2. Why do we know that $c_x$ is a point between $a$ and $x$?

Answer 1

Maybe the best way to see where $c_x$ "comes from", is to do the proof:

Take $x_0=0$ for convenience, suppose $f:\mathbb R\to \mathbb R$ has (at least) $n+1$ derivatives at $0$ and let $p(x)=\sum^n_{k=0}\frac{f^{(k)}(0)}{k!}x^k$ be the Taylor (well, MacLaurin) polynomial for $f$ of dgree $n$.

The idea is that $p$ should be a good approximation to $f$ in some interval $I$ containing $0$. That is, $f(x)-p(x)$ should be small in this interval. We want to see how small it is.

So, fix $b\in I$. We will approximate $f(b)$ using $p$. The trick is to choose $K$ so that

$f(b)-p(b)-Kb^{n+1}=0$, and set $T(x)=f(x)-p(x)-Kx^{n+1}$.

The first thing to notice is that $T^{(k)}(0)=0$ for all $0\le k\le n$. That is, the first $n$ derivatives of $T$ at $0$ are all equal to $0$.
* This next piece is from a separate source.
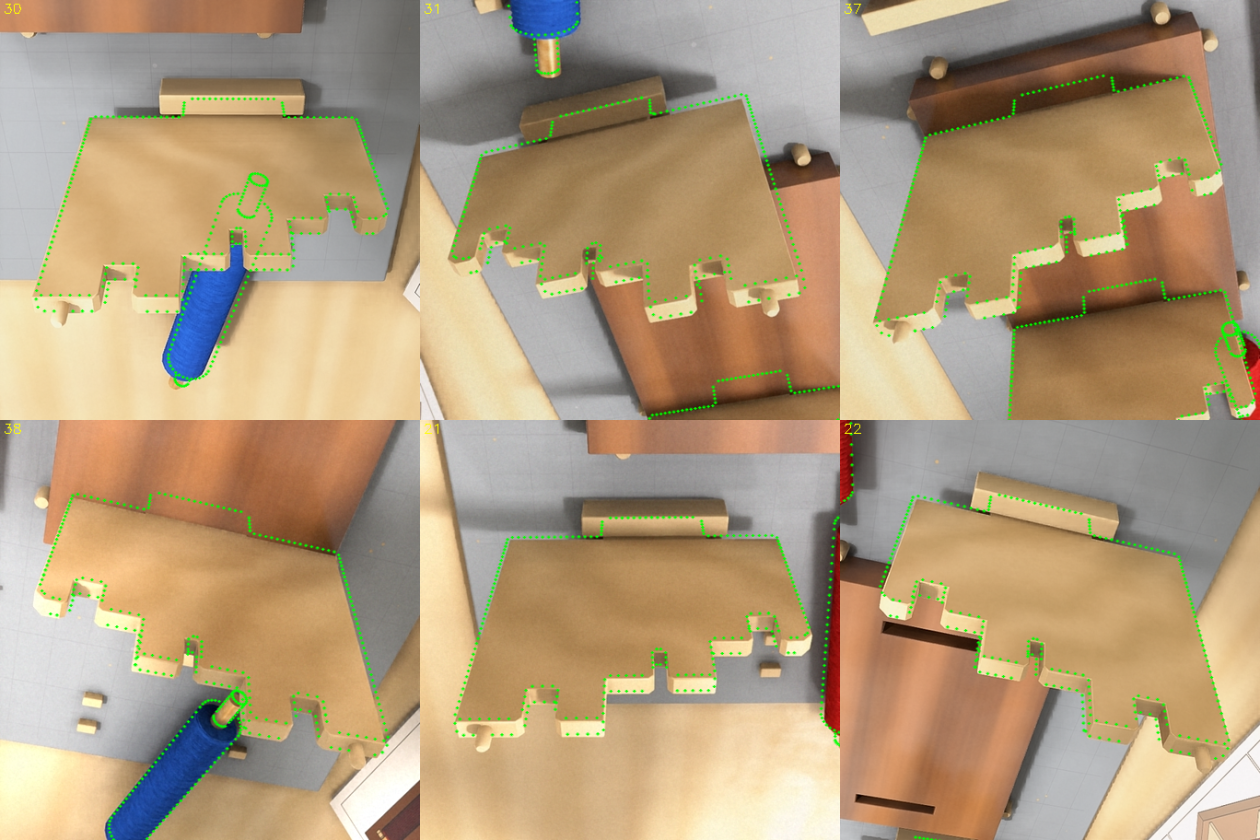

Then, since by construction, $T(b)=f(b)-p(b)-Kb^{n+1}=0$, we have $T(b)=T(0)=0$ and Rolle's theorem applies to give a $0<c_1<b$ such that $T'(c_1)=0$. But we also have $T'(0)=0$ so Rolle applies again, and we get a $0<c_2<c_1<b$ such that $T''(c_2)=0.$

By now we see what is happening: we are getting a sequence of numbers $0<c_k<c_{k-1}<b$ with the property that $T^{(k)}(c_k)=0.$ This process continues until at the $n^{th}$ step, we get a $0<c_{n+1}<\cdots<b$ such that $T^{n+1}(c_{n+1})=0.$ Then, since $T^{n+1}(x)=f^{n+1}(x)-0-K(n+1)!$, we get $0=f^{n+1}(c_{n+1})-0-K(n+1)!$, and therefore

$K=\frac{f^{n+1}(c_{n+1})}{(n+1)!}$.

The upshot of all this is that we have now, since $T(b)=0,$

$f(b)=p(b)+\frac{f^{n+1}(c_n)}{(n+1)!}b^n=\sum^n_{k=0}\frac{f^{(k)}(0)}{k!}b^k+\frac{f^{n+1}(c_{n+1})}{(n+1)!}b^{n+1}.$

So, by getting $K$ in terms of the $(n+1)^{th}$ derivative of $f$ at a point in $I$, we have found a bound on the error we make by replacing $f$ by $p$. And we also know where $c_{n+1}$ comes from: it is the last point we get from $n$ repetitions of Rolle's theorem.

Answer 2

It means that there is some point between $a$ and $x$ for which the equation is true. This is exactly like the unknown point in the mean value theorem. In fact, the mean value theorem is just the $n=0$ case of Taylor's theorem.

The application of this is that if we know bounds on $f^{(n+1)}$ between $a$ and $x$ then we can use these to get bound on the value of $f(x).$ That is if we know $m\leq|f^{(n+1)}(x)|\leq M,$ then we can bound the error in the Taylor polynomial approximation.